Prof Govindan Rangarajan, Director of the Indian Institute of Science (IISc), today launched ProrIISeTM, an indigenous software solution for automating the process of protecting and translating intellectual property (IP).
All knowledge produced in our academic institutions is IP or intellectual property. Since it is a property, although intangible, it has to have a legal owner. In India, the owner of IP generated by employees is usually the employer. Publicly-funded institutions and universities, depending on their policies, give the inventors the freedom to either disseminate this intellectual property in open-source journals or choose to protect it in the form of patents before public disclosure. Such protection is vital if the intellectual property is to be translated to industry for commercialisation and eventual benefit to society.
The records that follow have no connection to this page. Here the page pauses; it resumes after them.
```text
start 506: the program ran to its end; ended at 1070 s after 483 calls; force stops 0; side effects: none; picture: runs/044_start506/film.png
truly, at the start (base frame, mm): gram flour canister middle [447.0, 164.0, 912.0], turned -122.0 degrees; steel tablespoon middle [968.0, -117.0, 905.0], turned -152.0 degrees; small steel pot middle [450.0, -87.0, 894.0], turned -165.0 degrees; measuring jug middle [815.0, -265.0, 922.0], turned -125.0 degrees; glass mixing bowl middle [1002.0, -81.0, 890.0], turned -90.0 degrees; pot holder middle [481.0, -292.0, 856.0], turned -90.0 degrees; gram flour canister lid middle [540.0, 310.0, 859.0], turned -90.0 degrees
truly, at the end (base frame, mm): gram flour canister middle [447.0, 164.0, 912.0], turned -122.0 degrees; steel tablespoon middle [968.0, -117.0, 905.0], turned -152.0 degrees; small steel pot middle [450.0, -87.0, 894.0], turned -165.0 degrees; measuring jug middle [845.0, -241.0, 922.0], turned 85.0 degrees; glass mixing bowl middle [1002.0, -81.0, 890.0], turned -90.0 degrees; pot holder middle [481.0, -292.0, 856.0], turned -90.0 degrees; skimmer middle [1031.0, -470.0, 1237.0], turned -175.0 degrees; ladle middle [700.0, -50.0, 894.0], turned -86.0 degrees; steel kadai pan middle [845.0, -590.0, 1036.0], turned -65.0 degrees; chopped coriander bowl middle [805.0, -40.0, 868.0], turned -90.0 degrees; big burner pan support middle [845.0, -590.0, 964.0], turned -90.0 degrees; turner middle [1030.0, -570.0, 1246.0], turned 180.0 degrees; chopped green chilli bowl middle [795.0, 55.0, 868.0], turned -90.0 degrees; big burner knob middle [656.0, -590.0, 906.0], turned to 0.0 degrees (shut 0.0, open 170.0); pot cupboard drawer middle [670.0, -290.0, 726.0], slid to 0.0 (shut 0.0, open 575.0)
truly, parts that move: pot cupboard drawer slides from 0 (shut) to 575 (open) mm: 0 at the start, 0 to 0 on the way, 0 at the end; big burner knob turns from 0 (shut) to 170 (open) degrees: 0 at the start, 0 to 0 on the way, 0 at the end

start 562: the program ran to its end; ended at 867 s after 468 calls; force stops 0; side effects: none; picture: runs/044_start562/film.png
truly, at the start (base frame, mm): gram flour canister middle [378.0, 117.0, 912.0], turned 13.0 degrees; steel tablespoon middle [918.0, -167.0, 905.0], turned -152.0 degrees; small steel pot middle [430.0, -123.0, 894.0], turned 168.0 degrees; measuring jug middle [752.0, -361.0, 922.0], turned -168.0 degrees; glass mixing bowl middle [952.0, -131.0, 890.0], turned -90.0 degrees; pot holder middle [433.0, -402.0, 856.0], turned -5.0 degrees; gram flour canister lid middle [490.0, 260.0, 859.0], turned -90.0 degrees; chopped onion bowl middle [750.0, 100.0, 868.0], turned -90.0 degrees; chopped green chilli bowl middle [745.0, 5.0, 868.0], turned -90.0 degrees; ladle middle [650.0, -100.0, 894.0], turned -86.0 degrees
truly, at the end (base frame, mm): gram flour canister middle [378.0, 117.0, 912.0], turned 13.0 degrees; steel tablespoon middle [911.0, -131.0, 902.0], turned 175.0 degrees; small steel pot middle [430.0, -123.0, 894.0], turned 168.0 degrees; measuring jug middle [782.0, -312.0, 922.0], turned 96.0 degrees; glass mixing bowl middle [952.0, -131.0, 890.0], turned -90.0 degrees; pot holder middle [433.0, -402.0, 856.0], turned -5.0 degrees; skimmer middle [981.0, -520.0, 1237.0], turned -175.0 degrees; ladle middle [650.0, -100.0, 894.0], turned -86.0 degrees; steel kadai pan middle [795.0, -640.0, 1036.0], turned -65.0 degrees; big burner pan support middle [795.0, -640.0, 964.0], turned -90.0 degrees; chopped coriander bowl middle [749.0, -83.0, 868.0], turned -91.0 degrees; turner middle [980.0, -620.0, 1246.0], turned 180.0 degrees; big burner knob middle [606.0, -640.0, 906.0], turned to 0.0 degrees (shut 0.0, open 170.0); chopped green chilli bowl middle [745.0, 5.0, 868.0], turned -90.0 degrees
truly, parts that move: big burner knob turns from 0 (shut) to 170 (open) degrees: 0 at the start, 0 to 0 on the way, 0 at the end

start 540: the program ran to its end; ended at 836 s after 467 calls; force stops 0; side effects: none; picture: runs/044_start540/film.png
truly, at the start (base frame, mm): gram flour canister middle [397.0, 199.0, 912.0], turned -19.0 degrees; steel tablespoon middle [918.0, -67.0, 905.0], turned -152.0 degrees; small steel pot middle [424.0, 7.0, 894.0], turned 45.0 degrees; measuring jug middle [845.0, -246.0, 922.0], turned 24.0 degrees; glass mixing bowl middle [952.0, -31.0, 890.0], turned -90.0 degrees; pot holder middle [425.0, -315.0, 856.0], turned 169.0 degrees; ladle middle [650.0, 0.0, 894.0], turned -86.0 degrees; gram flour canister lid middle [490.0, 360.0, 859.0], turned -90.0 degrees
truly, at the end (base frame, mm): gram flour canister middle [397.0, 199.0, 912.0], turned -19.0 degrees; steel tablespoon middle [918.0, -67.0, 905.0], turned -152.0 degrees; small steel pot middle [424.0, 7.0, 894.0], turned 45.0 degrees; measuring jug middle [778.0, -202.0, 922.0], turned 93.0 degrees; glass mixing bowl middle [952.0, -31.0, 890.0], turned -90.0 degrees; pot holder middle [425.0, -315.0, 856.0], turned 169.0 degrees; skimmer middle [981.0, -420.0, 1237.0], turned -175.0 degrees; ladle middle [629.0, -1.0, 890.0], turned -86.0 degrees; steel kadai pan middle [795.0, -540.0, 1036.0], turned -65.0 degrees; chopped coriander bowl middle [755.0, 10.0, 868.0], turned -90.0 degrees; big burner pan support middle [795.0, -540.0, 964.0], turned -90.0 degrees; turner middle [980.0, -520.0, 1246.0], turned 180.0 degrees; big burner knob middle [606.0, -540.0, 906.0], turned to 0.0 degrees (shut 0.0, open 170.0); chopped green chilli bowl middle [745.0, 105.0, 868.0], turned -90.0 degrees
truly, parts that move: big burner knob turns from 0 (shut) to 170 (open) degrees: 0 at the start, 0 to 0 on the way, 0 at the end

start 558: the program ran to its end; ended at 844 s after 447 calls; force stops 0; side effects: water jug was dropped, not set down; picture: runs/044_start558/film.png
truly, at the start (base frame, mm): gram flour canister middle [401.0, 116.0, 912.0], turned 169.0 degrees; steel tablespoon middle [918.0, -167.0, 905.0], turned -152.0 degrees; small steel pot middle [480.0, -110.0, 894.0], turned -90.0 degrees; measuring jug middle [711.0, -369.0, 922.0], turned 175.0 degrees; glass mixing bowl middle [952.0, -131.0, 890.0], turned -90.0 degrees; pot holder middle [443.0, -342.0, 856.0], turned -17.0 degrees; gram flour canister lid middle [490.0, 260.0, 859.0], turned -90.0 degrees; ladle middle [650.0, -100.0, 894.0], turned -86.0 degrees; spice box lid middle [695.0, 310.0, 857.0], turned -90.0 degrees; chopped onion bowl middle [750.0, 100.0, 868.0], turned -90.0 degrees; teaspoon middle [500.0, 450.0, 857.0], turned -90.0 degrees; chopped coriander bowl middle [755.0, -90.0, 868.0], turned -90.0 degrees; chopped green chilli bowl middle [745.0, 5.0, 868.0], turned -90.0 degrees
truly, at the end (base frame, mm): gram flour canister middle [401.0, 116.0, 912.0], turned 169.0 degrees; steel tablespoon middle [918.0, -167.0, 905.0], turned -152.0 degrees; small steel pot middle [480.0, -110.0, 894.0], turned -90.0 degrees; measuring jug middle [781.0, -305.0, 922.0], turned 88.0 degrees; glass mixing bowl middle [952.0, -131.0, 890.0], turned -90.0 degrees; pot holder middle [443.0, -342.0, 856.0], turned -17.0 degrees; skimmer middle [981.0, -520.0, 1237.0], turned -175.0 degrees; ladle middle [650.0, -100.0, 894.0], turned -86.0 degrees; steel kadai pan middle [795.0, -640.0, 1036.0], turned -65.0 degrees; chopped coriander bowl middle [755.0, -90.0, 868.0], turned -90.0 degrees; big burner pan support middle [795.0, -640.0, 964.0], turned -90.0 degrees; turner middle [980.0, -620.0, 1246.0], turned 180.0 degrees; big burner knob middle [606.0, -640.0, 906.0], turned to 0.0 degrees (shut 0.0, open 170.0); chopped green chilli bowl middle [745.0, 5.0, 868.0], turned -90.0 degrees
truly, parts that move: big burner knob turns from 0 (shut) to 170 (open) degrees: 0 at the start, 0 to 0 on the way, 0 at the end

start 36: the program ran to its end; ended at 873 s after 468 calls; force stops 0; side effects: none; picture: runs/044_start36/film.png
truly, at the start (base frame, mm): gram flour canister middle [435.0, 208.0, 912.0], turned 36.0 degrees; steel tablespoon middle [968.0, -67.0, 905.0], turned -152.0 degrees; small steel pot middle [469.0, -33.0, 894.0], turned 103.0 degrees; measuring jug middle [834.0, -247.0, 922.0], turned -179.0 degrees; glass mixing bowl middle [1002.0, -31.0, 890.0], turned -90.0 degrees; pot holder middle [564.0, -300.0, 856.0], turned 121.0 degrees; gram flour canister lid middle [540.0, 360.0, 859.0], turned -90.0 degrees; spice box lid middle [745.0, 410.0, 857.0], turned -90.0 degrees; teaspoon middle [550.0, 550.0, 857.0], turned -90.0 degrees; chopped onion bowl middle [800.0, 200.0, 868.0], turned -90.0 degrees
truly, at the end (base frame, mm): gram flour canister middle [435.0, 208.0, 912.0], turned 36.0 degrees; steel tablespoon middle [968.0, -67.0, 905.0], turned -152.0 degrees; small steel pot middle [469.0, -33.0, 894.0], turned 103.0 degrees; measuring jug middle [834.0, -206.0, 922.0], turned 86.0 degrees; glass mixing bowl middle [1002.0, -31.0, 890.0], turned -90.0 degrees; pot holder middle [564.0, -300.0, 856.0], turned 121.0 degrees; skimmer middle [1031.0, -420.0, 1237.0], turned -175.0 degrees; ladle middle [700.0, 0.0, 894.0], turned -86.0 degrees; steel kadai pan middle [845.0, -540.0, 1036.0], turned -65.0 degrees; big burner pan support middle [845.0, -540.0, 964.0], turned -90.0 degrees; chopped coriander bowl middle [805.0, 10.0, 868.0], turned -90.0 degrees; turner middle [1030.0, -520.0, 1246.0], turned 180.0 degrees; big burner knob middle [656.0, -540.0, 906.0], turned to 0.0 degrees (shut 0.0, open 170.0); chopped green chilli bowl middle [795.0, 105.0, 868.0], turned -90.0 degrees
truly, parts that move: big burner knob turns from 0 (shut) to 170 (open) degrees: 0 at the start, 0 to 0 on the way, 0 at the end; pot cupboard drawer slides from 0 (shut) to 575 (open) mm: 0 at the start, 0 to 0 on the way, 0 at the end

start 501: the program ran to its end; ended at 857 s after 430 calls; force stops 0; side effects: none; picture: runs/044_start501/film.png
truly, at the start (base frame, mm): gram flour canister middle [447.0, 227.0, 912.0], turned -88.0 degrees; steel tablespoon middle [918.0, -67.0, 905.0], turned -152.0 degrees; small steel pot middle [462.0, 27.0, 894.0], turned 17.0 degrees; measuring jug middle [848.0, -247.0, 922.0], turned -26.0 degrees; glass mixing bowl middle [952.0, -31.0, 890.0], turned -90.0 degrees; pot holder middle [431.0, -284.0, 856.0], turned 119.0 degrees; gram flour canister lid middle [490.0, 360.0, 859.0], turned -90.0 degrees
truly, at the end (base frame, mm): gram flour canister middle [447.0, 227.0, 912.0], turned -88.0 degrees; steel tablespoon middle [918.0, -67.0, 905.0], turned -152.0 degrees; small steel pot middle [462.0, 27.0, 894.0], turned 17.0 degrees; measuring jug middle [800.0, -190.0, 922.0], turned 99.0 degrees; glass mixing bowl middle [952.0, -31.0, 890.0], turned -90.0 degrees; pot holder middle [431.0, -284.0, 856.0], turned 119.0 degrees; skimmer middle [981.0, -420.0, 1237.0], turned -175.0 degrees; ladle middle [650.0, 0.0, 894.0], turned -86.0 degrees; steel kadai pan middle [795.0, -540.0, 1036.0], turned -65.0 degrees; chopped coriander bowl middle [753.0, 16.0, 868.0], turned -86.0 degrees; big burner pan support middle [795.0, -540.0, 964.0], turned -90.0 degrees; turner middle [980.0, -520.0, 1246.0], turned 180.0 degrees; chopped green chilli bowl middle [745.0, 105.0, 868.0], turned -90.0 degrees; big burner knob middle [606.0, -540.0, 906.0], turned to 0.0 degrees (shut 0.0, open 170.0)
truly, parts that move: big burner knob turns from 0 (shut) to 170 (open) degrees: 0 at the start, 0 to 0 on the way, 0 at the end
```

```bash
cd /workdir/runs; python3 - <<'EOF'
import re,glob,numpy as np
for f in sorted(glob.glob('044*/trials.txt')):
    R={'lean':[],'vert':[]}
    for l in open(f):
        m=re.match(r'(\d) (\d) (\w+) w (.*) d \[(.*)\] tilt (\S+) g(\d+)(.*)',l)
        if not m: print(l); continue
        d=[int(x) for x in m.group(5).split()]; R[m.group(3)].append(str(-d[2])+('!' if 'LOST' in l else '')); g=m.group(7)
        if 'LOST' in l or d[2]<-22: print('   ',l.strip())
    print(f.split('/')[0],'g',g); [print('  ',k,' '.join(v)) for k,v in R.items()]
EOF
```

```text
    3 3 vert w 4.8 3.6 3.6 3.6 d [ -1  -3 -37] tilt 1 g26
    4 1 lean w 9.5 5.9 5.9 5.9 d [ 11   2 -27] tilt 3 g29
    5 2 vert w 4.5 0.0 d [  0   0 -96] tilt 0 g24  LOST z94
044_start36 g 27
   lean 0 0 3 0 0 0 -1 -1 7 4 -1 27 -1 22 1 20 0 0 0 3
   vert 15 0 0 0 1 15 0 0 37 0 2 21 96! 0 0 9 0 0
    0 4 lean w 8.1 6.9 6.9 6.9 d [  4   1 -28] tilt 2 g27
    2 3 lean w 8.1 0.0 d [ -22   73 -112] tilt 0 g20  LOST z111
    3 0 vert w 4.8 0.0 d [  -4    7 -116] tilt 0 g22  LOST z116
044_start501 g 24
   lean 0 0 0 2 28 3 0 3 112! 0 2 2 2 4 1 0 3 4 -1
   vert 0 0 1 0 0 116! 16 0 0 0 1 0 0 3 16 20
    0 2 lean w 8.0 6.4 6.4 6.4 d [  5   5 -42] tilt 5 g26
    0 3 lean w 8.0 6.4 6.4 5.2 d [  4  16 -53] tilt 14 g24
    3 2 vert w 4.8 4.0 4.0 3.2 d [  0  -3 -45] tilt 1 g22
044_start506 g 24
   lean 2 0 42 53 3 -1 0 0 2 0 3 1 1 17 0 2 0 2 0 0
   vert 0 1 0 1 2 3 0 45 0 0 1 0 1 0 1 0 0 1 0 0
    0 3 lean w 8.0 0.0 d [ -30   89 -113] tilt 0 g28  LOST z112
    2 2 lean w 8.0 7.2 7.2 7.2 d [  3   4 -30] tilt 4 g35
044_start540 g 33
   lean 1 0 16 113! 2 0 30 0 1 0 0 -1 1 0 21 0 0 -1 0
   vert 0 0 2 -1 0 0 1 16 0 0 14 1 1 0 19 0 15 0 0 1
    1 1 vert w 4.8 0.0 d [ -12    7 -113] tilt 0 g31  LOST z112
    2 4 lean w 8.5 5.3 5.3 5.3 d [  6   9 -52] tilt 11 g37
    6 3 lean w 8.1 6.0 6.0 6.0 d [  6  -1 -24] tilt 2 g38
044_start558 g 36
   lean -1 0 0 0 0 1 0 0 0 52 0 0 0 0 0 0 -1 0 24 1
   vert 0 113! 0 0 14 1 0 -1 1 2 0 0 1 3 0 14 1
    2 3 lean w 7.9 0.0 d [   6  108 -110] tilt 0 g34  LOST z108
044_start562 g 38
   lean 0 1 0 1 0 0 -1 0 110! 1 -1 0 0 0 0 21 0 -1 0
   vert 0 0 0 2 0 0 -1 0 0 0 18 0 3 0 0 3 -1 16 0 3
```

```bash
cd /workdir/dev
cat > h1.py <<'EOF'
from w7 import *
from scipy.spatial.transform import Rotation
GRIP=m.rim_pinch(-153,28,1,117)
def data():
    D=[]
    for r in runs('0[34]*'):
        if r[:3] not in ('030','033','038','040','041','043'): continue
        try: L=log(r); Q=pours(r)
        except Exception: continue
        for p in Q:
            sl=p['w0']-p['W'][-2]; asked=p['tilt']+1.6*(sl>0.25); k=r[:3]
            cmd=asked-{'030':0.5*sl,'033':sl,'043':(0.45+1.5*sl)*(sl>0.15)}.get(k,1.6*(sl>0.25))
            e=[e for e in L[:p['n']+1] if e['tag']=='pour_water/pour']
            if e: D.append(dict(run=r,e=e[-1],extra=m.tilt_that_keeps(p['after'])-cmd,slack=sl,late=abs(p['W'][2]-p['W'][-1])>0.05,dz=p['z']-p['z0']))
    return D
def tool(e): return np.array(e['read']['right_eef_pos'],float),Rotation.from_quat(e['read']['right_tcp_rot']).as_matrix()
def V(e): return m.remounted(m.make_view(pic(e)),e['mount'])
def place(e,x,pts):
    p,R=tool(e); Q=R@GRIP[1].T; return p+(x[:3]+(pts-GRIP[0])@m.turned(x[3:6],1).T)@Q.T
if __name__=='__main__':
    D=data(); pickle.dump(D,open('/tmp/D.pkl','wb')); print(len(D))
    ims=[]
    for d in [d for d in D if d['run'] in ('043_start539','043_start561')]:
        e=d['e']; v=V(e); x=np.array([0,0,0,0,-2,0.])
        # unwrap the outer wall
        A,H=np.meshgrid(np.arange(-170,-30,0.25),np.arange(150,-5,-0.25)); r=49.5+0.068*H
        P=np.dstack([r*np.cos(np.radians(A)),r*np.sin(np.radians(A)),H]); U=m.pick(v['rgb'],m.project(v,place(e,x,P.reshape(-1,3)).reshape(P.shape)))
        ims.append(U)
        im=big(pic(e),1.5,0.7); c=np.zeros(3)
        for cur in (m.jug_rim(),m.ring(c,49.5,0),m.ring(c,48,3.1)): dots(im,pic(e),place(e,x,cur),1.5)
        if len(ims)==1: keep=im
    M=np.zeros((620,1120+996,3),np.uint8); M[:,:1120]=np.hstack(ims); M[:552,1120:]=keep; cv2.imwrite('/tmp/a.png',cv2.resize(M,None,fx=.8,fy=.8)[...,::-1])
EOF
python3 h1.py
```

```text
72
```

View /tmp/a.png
While this might sound counterintuitive, imagine a professor/scientist who has developed a drug for cancer. If it gets published in the open literature, the chances of an industry picking it up for commercialisation are lower than if the drug were protected. This is because from the time the invention is born in academia to the time it gets commercialised, investments have to be made to get any IP market-ready. In the case of the cancer drug, this would be clinical trials, for instance. Industries would be wary of making such investments if they cannot be assured of patent protection to prevent indiscriminate copying.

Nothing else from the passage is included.